Our end of study survey showed that all cytopathologists agreed that the use of NHGUC terminology proposed by the TPS instead of the general terminology of “negative for malignant cells” traditionally used for that category was quite helpful in focusing on the detection of high-grade lesions. In addition, most of the participating cytopathologists found that the application of TPS was practical and helpful in decreasing the rate of atypical diagnosis, a category that was frequently used as a wastebasket in many cases and has lost its clinical usefulness as a result. Fifty percent found the cell number cutoff of urothelial cells with severe atypia, proposed by TPS as one of the criteria to call HGUC versus SHGUC, helpful. With that said, the overall satisfaction with TPS was 33%, which was mainly attributed to challenges resulting from strictly applying the N/C ratio criteria, especially to differentiate between NHGUC, AUC, and SHGUC, where the N/C ratio differed minimally from the cutoff criteria proposed by TPS. In addition, severe nuclear hyperchromasia and N/C ratio >0.7 as strict requirements to call HGUC were the limiting factors in some cases that met all other criteria listed in those categories. These limitations have resulted in disqualifying some cases that contain overtly malignant cells from HGUC diagnosis.

Our study is limited by the number of cases studied, its retrospective nature, and the fact that only cytology samples with concurrent surgical biopsy were included. Therefore, the reported percentage of each TPS category may not reflect all the cytology samples seen in our laboratory. While we have recently implemented TPS in our laboratory and intend to continue to report on its performance in prospective studies, multiple large prospective studies from different institutions are needed to further refine the diagnostic criteria of TPS, to define the risk related to TPS initial diagnostic categories, and to establish clear-cut clinical management guidelines based on clinical outcomes, with collaborations with urologists to include their valuable feedback.

CONCLUSIONS

The remarkable decrease in the rate of atypical diagnosis and the increased clinical significance of this category as demonstrated in our study is evidence that TPS has improved actionable clinical decision-making. While TPS shows adequate precision for categories NHGUC and HGUC, the interobserver variability for other equivocal categories remains low.

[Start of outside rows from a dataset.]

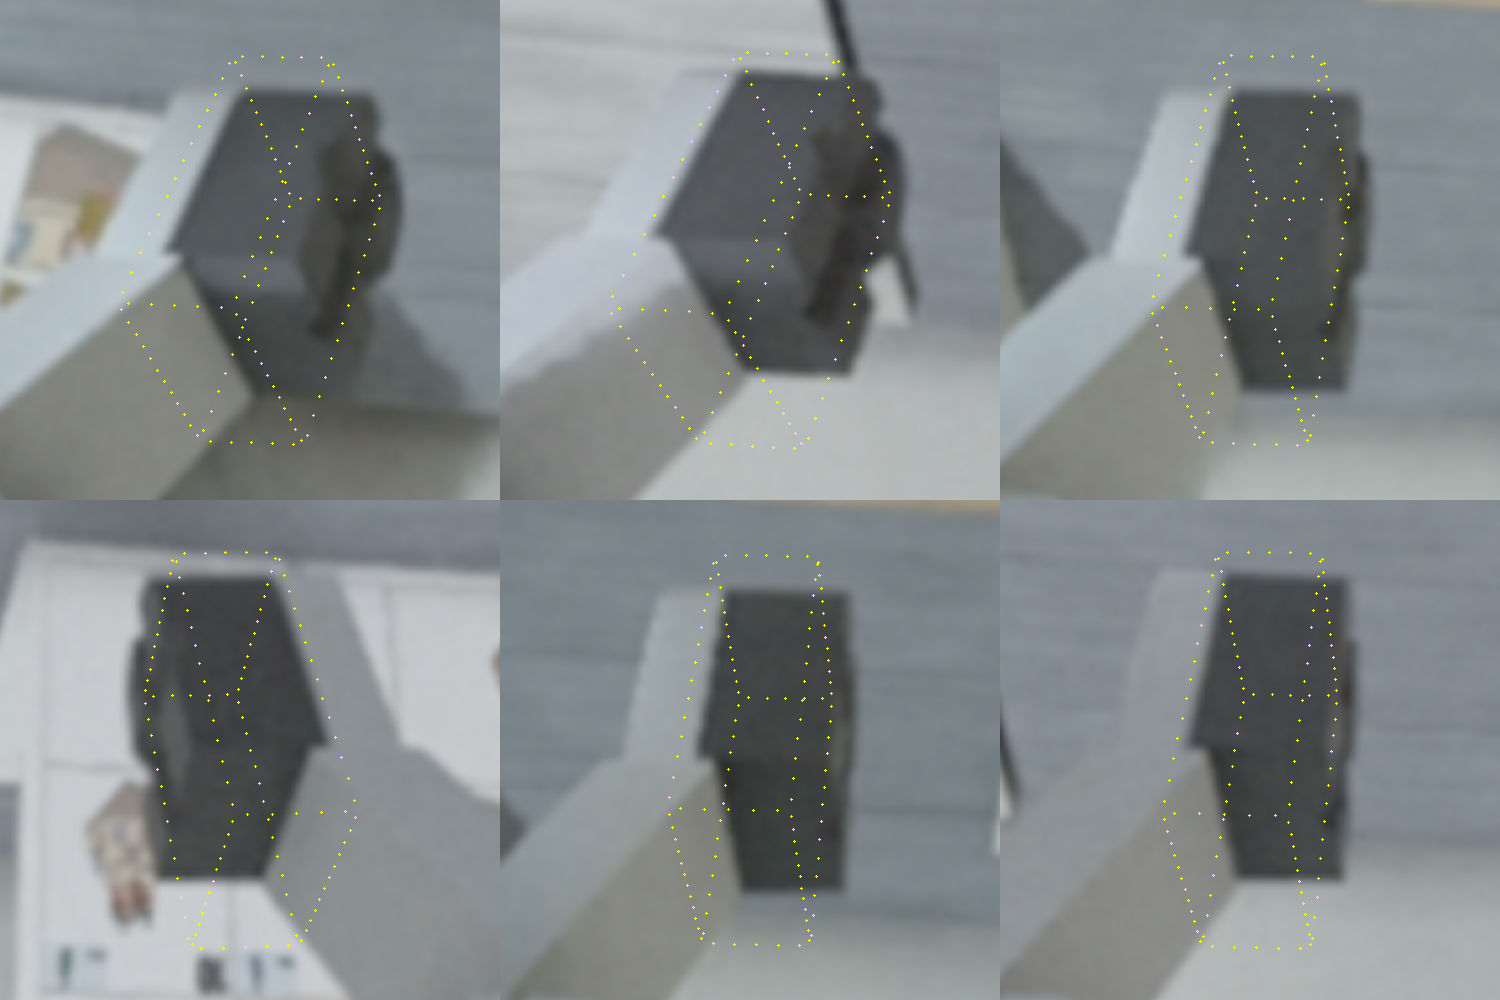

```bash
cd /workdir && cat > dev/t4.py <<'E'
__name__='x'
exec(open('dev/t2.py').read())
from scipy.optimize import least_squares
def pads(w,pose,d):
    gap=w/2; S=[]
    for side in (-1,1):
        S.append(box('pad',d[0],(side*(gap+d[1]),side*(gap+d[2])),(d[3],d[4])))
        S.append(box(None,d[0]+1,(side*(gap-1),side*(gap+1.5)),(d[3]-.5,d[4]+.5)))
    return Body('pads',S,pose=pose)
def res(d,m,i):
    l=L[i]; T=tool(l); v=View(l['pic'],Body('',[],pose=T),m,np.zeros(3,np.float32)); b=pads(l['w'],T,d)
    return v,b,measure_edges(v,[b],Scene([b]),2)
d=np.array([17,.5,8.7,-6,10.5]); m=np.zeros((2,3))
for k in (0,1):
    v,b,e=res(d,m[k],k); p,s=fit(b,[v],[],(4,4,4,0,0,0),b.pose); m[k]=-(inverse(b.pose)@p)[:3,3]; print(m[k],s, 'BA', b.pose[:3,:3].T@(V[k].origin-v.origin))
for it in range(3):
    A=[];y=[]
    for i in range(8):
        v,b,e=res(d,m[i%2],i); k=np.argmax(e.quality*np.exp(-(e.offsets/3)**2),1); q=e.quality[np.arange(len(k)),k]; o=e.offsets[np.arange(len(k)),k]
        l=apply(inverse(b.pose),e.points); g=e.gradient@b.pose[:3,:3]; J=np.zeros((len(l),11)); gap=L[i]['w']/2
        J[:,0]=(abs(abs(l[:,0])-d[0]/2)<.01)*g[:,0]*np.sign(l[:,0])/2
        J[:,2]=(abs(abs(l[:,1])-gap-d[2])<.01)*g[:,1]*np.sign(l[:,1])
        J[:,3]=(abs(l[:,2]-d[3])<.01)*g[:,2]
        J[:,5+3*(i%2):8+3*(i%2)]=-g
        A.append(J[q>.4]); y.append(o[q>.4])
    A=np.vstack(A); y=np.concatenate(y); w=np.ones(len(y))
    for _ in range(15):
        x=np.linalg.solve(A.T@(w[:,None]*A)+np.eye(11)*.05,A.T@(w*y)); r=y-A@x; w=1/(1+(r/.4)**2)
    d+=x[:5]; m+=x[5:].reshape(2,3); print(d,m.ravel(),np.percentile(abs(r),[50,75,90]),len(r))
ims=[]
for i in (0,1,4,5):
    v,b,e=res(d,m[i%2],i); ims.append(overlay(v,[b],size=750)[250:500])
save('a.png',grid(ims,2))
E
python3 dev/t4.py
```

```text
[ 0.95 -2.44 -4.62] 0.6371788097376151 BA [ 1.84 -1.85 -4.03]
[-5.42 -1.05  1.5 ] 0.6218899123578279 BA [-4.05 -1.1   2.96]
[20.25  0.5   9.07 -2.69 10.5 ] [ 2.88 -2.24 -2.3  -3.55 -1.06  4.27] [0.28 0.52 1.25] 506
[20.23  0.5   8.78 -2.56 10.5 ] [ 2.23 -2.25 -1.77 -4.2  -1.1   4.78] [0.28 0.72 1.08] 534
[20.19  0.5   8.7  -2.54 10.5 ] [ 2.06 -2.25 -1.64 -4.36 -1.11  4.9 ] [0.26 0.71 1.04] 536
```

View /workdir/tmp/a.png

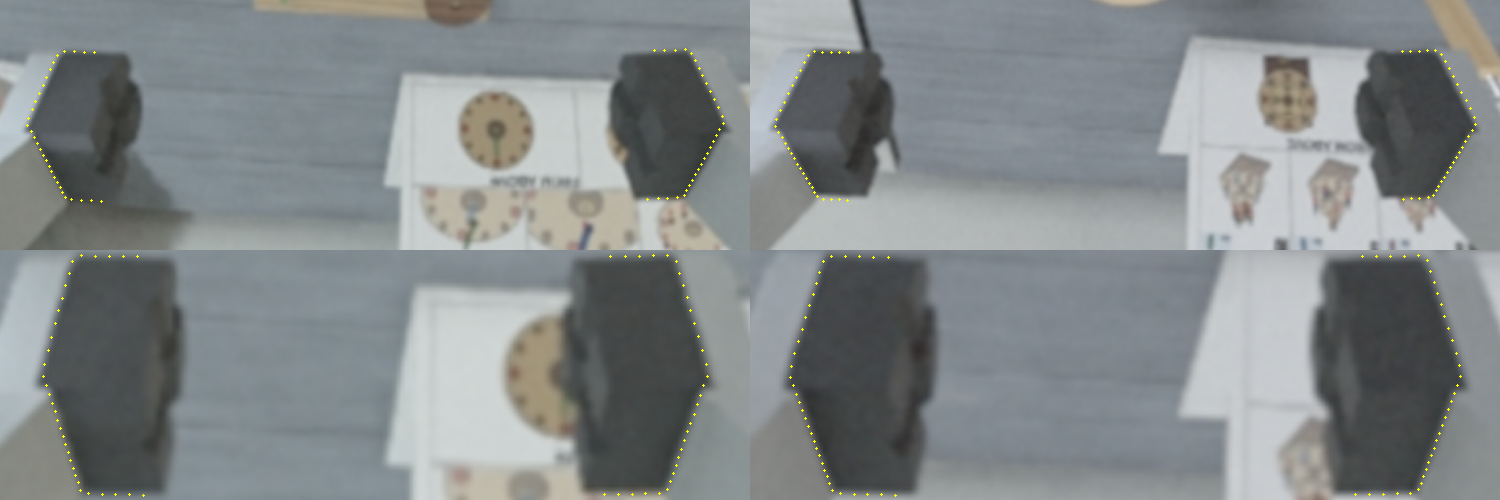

Further refinement and widespread application of TPS diagnostic criteria for the atypical and malignant categories may result in higher detection rate of HGUC and improved interobserver agreement.

COMPETING INTERESTS STATEMENT BY ALL AUTHORS

The authors declare that they have no competing interests.

AUTHORSHIP STATEMENT BY ALL AUTHORS

All authors of this article declare that we qualify for authorship as defined by ICMJE.

Each author has participated sufficiently in the work and takes public responsibility.

For appropriate portions of the content of this article, each author acknowledges that this final version was read and approved.

ETHICS STATEMENT BY ALL AUTHORS

This study was conducted with approval from the Institutional Review Board of all the institutions associated with this study as applicable.

LIST OF ABBREVIATIONS (In alphabetic order)

AUC: Atypical urothelial cells

CAP: College of American Pathologists

CI: Confidence intervals

HGUC: High-grade urothelial carcinoma

LGUN: Low-grade urothelial neoplasm

NHGUC: Negative for high-grade urothelial carcinoma

N/C ratio: Nuclear to cytoplasmic ratio

PPV: Positive predictive value

SHGUC: Suspicious for high-grade urothelial carcinoma

TPS: The Paris System

TM: Traditional Method.

EDITORIAL/PEER-REVIEW STATEMENT

To ensure the integrity and highest quality of CytoJournal publications, the review process of this manuscript was conducted under a double-blind model (the authors are blinded for reviewers and vice versa) through automatic online system.